Members of the League of Shadows arrive at the Sirens, looking for the new Demon's Head. Upon finding it's Barbara, they turn against her, as they refuse to be led by a woman. The female members kill the male members and accept Barbara as their new Demon's Head. While on route to Arkham, Tetch's truck is hijacked by Crane and Jerome, who drive to the location Zachary Trumble gave him.

==Production==
===Development===
In January 2018, it was announced that Ben McKenzie would direct an episode after making his directional debut the previous season. In March 2018, it was announced that the sixteenth episode of the season would be titled "One of My Three Soups" and was to be written by Charlie Huston and directed by Ben McKenzie.

===Casting===
Morena Baccarin, Sean Pertwee, Robin Lord Taylor, Cory Michael Smith, Chris Chalk, Drew Powell and Crystal Reed don't appear in the episode as their respective characters.

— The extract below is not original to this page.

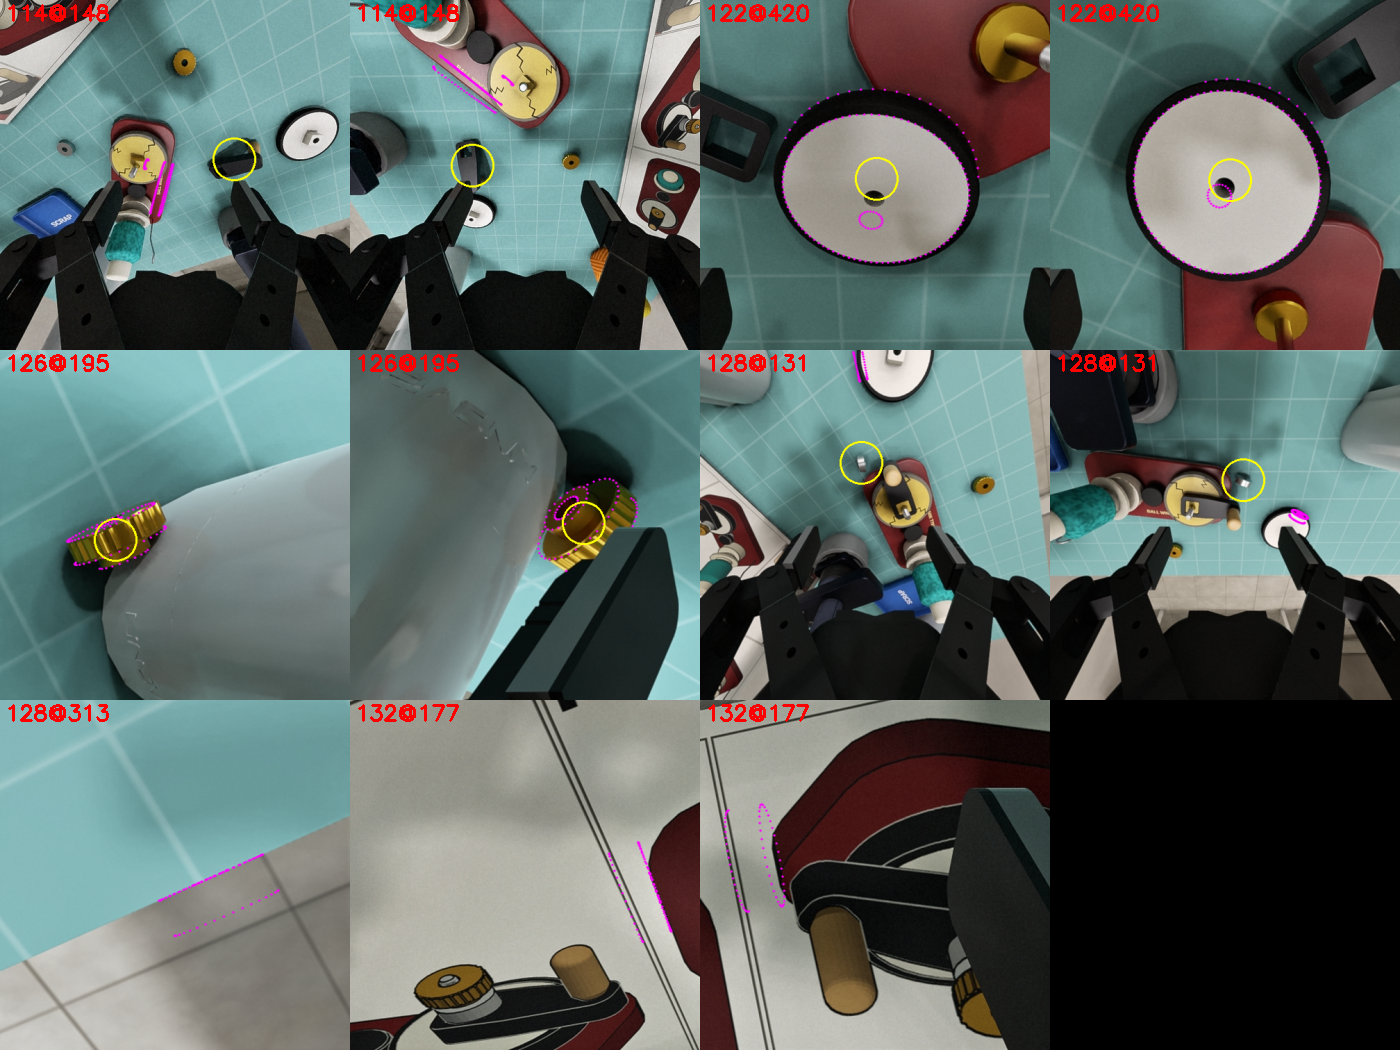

In March 2018, it was announced that the guest cast for the episode would include David W. Thompson as Jonathan Crane, Benedict Samuel as Jervis Tetch, Cameron Monaghan as Jerome Valeska, Kelcy Griffin as Detective Harper, John Treacy Egan as Zachary Trumble and Shiva Kalaiselvan as Lelia.

==Reception==
===Viewers===
The episode was watched by 2.39 million viewers with a 0.7/3 share among adults aged 18 to 49. This was a slight decrease in viewership from the previous episode, which was watched by 2.47 million viewers with a 0.7/3 in the 18-49 demographics. With these ratings, Gotham ranked first for Fox, beating Showtime at the Apollo, fourth on its timeslot, and twelfth for the night, behind Scandal, S.W.A.T., Superstore, Will & Grace, Chicago Fire, Life in Pieces, Station 19, Mom, Grey's Anatomy, Young Sheldon, and The Big Bang Theory.

With DVR factored in, the episode was viewed by 3.86 million viewers with a 1.3 in the 18-49 demo.